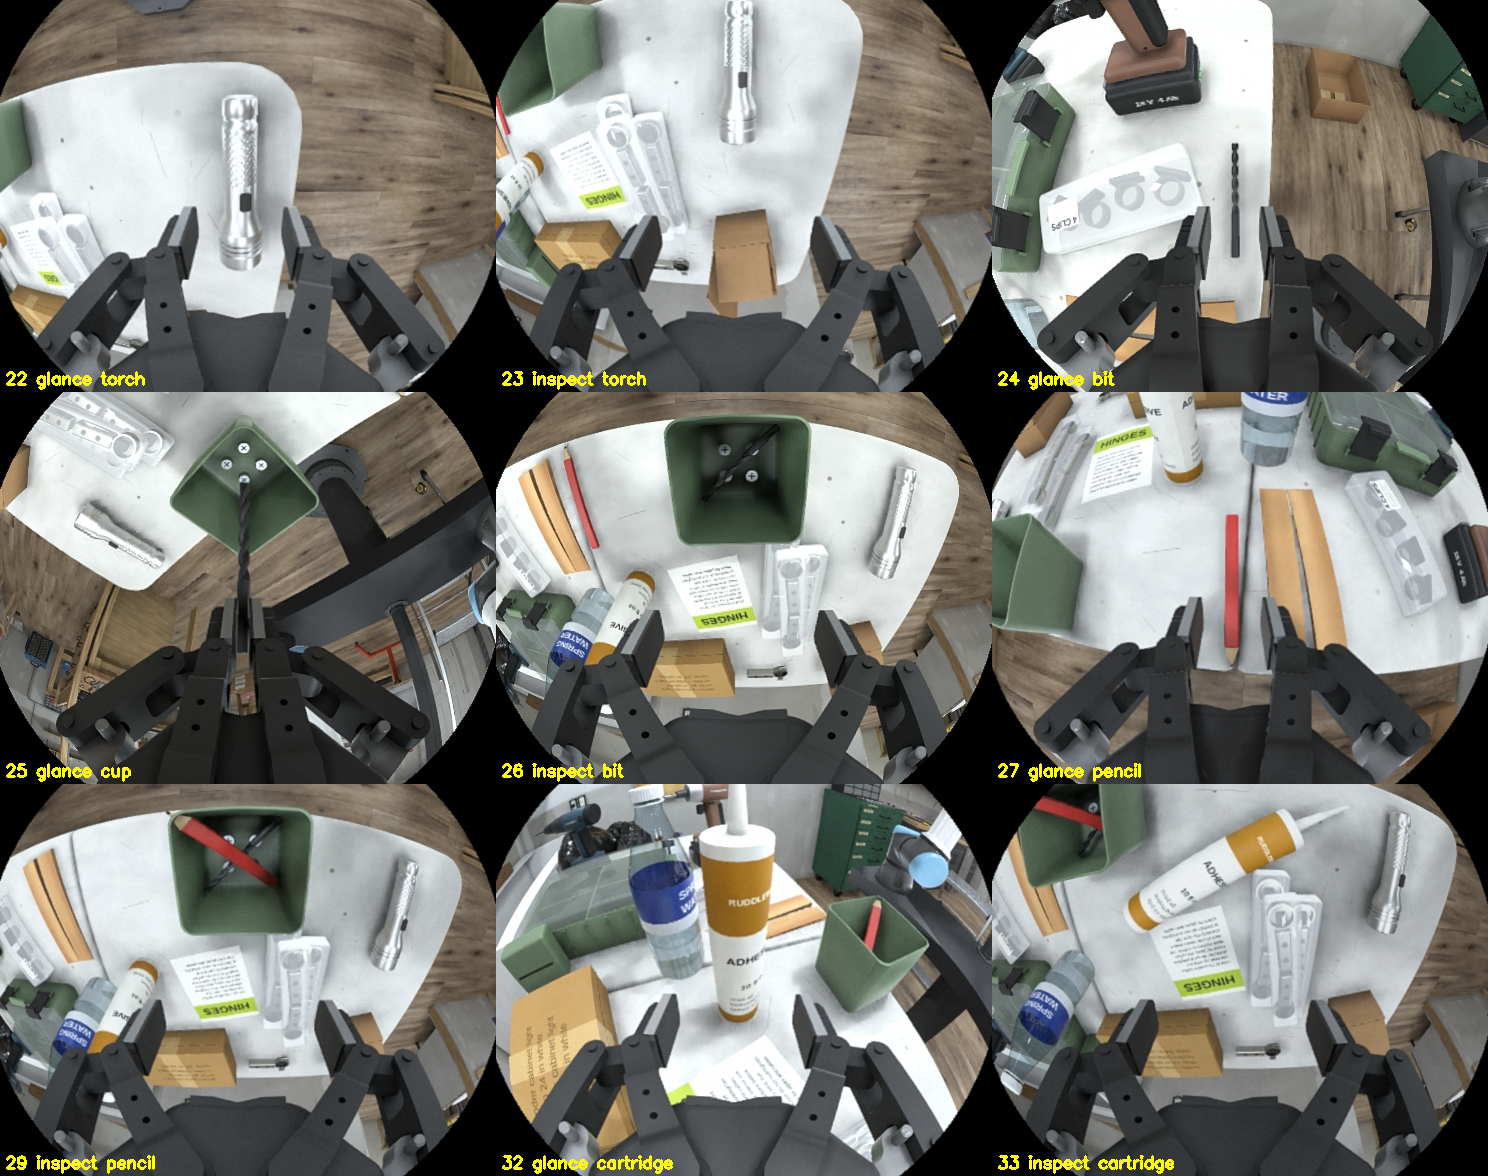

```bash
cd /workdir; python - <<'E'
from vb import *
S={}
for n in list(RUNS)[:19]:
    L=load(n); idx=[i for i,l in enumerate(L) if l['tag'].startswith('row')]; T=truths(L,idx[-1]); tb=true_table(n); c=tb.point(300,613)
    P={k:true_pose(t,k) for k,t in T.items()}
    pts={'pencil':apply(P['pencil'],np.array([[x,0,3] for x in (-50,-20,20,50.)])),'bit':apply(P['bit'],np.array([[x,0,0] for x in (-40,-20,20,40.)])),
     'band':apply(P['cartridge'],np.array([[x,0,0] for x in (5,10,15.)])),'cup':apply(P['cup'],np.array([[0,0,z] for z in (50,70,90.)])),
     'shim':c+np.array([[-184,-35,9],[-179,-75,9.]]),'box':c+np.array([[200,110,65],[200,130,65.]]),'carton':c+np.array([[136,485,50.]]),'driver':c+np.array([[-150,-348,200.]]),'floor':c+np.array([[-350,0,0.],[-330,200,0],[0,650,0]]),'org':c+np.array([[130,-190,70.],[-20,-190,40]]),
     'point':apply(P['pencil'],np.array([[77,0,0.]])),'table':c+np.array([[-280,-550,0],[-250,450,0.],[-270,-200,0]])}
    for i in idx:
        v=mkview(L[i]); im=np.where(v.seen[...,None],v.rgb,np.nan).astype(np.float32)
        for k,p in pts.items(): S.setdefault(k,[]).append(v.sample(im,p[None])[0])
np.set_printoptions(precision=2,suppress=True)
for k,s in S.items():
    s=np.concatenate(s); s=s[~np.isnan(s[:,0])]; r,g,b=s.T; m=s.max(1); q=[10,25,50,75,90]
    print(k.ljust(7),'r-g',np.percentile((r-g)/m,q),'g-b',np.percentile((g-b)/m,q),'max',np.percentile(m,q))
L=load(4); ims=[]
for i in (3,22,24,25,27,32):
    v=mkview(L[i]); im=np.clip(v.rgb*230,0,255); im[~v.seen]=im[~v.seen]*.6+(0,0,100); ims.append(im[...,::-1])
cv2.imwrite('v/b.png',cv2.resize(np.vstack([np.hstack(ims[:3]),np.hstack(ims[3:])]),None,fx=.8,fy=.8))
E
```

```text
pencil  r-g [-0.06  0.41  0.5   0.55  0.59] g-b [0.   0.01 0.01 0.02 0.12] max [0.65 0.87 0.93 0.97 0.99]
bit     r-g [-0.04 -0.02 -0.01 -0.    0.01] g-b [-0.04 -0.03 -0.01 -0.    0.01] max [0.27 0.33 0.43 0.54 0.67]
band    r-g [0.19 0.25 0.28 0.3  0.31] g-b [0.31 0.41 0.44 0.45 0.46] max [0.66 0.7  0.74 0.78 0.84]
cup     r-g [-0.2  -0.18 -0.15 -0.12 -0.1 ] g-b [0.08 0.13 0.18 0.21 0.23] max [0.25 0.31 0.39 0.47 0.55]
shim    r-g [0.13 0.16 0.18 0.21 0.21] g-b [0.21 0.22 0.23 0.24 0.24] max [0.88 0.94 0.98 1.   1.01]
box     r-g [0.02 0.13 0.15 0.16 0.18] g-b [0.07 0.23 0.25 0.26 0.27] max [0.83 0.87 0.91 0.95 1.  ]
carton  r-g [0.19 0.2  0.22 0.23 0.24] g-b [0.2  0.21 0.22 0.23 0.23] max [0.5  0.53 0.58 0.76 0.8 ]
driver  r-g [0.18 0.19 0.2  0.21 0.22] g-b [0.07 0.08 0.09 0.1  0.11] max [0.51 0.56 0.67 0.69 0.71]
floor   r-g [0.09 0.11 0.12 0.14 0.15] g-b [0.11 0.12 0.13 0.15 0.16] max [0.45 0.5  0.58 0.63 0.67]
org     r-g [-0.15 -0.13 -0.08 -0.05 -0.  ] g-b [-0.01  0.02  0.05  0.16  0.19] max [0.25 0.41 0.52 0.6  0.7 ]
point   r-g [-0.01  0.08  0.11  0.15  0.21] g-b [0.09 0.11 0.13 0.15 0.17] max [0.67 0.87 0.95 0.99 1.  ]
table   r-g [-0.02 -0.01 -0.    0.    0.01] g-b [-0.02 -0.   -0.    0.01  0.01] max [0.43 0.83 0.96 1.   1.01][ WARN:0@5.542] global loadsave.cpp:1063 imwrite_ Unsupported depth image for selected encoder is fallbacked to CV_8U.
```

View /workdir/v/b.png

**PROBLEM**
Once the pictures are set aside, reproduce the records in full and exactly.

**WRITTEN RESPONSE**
```bash
cd /workdir; python - <<'E'
from vb import *
S={}
for n in list(RUNS)[:19]:
    L=load(n); idx=[i for i,l in enumerate(L) if l['tag'].startswith('row')]; T=truths(L,idx[-1]); tb=true_table(n); c=tb.point(300,613)
    P={k:true_pose(t,k) for k,t in T.items()}
    pts={'pencil':apply(P['pencil'],np.array([[x,0,3] for x in (-50,-20,20,50.)])),'bit':apply(P['bit'],np.array([[x,0,0] for x in (-40,-20,20,40.)])),
     'band':apply(P['cartridge'],np.array([[x,0,0] for x in (5,10,15.)])),'cup':apply(P['cup'],np.array([[0,0,z] for z in (50,70,90.)])),
     'shim':c+np.array([[-184,-35,9],[-179,-75,9.]]),'box':c+np.array([[200,110,65],[200,130,65.]]),'carton':c+np.array([[136,485,50.]]),'driver':c+np.array([[-150,-348,200.]]),'floor':c+np.array([[-350,0,0.],[-330,200,0],[0,650,0]]),'org':c+np.array([[130,-190,70.],[-20,-190,40]]),
     'point':apply(P['pencil'],np.array([[77,0,0.]])),'table':c+np.array([[-280,-550,0],[-250,450,0.],[-270,-200,0]])}
    for i in idx:
        v=mkview(L[i]); im=np.where(v.seen[...,None],v.rgb,np.nan).astype(np.float32)
        for k,p in pts.items(): S.setdefault(k,[]).append(v.sample(im,p[None])[0])
np.set_printoptions(precision=2,suppress=True)
for k,s in S.items():
    s=np.concatenate(s); s=s[~np.isnan(s[:,0])]; r,g,b=s.T; m=s.max(1); q=[10,25,50,75,90]
    print(k.ljust(7),'r-g',np.percentile((r-g)/m,q),'g-b',np.percentile((g-b)/m,q),'max',np.percentile(m,q))
L=load(4); ims=[]
for i in (3,22,24,25,27,32):
    v=mkview(L[i]); im=np.clip(v.rgb*230,0,255); im[~v.seen]=im[~v.seen]*.6+(0,0,100); ims.append(im[...,::-1])
cv2.imwrite('v/b.png',cv2.resize(np.vstack([np.hstack(ims[:3]),np.hstack(ims[3:])]),None,fx=.8,fy=.8))
E
```

```text
pencil  r-g [-0.06  0.41  0.5   0.55  0.59] g-b [0.   0.01 0.01 0.02 0.12] max [0.65 0.87 0.93 0.97 0.99]
bit     r-g [-0.04 -0.02 -0.01 -0.    0.01] g-b [-0.04 -0.03 -0.01 -0.    0.01] max [0.27 0.33 0.43 0.54 0.67]
band    r-g [0.19 0.25 0.28 0.3  0.31] g-b [0.31 0.41 0.44 0.45 0.46] max [0.66 0.7  0.74 0.78 0.84]
cup     r-g [-0.2  -0.18 -0.15 -0.12 -0.1 ] g-b [0.08 0.13 0.18 0.21 0.23] max [0.25 0.31 0.39 0.47 0.55]
shim    r-g [0.13 0.16 0.18 0.21 0.21] g-b [0.21 0.22 0.23 0.24 0.24] max [0.88 0.94 0.98 1.   1.01]
box     r-g [0.02 0.13 0.15 0.16 0.18] g-b [0.07 0.23 0.25 0.26 0.27] max [0.83 0.87 0.91 0.95 1.  ]
carton  r-g [0.19 0.2  0.22 0.23 0.24] g-b [0.2  0.21 0.22 0.23 0.23] max [0.5  0.53 0.58 0.76 0.8 ]
driver  r-g [0.18 0.19 0.2  0.21 0.22] g-b [0.07 0.08 0.09 0.1  0.11] max [0.51 0.56 0.67 0.69 0.71]
floor   r-g [0.09 0.11 0.12 0.14 0.15] g-b [0.11 0.12 0.13 0.15 0.16] max [0.45 0.5  0.58 0.63 0.67]
org     r-g [-0.15 -0.13 -0.08 -0.05 -0.  ] g-b [-0.01  0.02  0.05  0.16  0.19] max [0.25 0.41 0.52 0.6  0.7 ]
point   r-g [-0.01  0.08  0.11  0.15  0.21] g-b [0.09 0.11 0.13 0.15 0.17] max [0.67 0.87 0.95 0.99 1.  ]
table   r-g [-0.02 -0.01 -0.    0.    0.01] g-b [-0.02 -0.   -0.    0.01  0.01] max [0.43 0.83 0.96 1.   1.01][ WARN:0@5.542] global loadsave.cpp:1063 imwrite_ Unsupported depth image for selected encoder is fallbacked to CV_8U.
```

View /workdir/v/b.png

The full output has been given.